— Дети, вы что, не слыхали звонка? Ну-ка, живо бегите в класс!
По правде говоря, в такую погоду, когда осеннее солнце сияло над школьным двором и над всей нашей горной деревенькой, мне и самому не очень-то хотелось идти в холодную классную комнату.
— Ну, дети! Быстрее!
Что поделаешь — надо было набраться терпения еще на один, последний, урок…
Я уже собирался вслед за детьми переступить порог школы, как откуда-то из-за угла школьного здания донесся окрик:
— Э-э-эй, господин учитель! Господин учитель!
Я обернулся и увидел Миро, продавца нашего сельского магазина.
— В чем дело? Чего тебе, Миро?
— Айда завтра на охоту!
— На охоту?
— Ну да! На кабанов. С облавой! Зайди после уроков ко мне в магазин, обо всем потолкуем. Непременно приходи!
Я вошел в класс, дети дружно вскочили из-за парт, потревожив улегшуюся было пыль.
— Садитесь, дети! Вот так… Откройте свои буквари. Кто из вас сейчас прочтет с выражением, без ошибок заданный урок?.. Ну-ка, ты, крайний!..
Миро был заядлый охотник, известный на всю округу. Он в самом деле задумал устроить облаву на кабанов — первую нынешней поздней осенью. С каким жаром он принялся меня уговаривать, совсем позабыв о покупателях!
…Дескать, нужны семеро-восьмеро охотников да человек пятнадцать загонщиков из деревенских.
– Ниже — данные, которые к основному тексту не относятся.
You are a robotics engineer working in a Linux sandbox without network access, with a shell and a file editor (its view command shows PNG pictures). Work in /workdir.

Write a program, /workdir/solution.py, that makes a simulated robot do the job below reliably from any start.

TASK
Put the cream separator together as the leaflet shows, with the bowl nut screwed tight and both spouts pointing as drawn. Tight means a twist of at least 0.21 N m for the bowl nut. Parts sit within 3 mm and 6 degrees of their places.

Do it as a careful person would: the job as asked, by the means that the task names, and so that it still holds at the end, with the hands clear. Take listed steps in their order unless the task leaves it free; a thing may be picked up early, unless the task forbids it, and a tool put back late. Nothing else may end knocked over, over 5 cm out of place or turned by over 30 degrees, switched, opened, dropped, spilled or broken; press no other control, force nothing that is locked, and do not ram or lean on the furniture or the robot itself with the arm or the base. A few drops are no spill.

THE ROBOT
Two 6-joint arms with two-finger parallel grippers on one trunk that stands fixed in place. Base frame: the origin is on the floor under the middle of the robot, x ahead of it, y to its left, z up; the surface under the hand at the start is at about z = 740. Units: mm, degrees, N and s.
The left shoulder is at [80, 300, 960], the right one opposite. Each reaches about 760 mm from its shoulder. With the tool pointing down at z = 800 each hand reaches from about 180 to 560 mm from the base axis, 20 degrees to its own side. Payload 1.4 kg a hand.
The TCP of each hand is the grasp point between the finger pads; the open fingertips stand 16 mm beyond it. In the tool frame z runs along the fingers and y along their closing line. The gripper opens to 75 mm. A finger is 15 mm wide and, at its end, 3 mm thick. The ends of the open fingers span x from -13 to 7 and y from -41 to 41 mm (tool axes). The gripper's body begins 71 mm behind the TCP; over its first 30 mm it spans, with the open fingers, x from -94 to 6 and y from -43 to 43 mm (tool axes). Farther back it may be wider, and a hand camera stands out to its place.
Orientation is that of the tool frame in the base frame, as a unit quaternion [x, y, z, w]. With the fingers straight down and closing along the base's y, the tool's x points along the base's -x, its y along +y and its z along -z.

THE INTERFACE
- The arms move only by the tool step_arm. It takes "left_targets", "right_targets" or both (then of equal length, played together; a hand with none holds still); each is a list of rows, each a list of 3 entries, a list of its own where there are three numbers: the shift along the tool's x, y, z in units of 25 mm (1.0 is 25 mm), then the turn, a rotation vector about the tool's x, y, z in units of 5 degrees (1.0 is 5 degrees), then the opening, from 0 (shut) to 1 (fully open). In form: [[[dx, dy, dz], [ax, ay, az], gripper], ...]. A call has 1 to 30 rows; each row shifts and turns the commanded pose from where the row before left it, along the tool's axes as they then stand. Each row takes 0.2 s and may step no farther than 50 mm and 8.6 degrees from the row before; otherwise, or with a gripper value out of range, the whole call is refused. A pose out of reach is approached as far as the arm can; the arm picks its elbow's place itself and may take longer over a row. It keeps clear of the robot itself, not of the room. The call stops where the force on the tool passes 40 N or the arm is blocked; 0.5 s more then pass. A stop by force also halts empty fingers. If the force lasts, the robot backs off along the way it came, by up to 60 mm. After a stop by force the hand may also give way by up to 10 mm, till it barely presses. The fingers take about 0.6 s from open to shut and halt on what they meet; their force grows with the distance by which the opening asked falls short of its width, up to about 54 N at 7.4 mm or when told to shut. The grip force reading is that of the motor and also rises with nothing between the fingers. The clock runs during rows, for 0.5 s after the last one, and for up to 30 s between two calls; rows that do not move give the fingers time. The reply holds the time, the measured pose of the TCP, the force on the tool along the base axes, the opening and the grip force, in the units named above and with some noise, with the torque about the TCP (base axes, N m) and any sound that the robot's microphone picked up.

Да, это будет редкостное событие в жизни местных охотников. К тому же, идти-то не бог весть как далеко. Вон где, он кивнул на окно, рукой подать — сосновый бор, а чуть правее буковый лес. Верно, не везде там охота разрешена, но уж зато есть местечки… Дичь кишмя кишит. И мелкая, и крупная, сказать по правде, только охота и удерживает его здесь, в этой глухомани. Что же еще…
Я сказал, что охотник из меня никудышный, дескать, где мне тягаться с опытными стрелками, в конце концов, я по своей неопытности могу стать им в тягость, испортить все дело.
— Нет! — вскричал Миро и ударил кулаком по пустому деревянному ящику. — Завтра пойдешь с нами, так и знай! Тебе не приходилось раньше учительствовать в таких краях, ты понятия не имеешь, что для охотника здесь рай. Да если бы не это, я бы…
Я попытался еще раз отговорить его.
Миро прервал меня на полуслове.
— Что? Работа? Так завтра воскресенье, школа закрыта. Какая еще работа? Завтра чуть свет постучу в окошко!..
— Улюлю-у-у! У-у-у!..
Над верхушками высоких сосен легкой кисеей плыл утренний туман. Опавшая, пожухлая листва под ногами была влажной и липла к ногам.
Притаившись за стволом старой сосны, я стерег горную тропку, пролегавшую в трех десятках шагов от меня. По словам Миро, который поставил меня здесь, по этой тропе зверь должен пройти обязательно.
Сам он залег по ту сторону тропы, за бугорком. А остальные пятеро или шестеро охотников…
— Улюлю-у-у! У-у-у! У-у-у! — не умолкая, кричали загонщики.
Измерив на глаз расстояние, я прицелился — раз, второй, третий — словом, был готов метким выстрелом сразить любого зверя, стоит ему показаться на этой тропе… Пусть даже сюда ринется целее стадо кабанов…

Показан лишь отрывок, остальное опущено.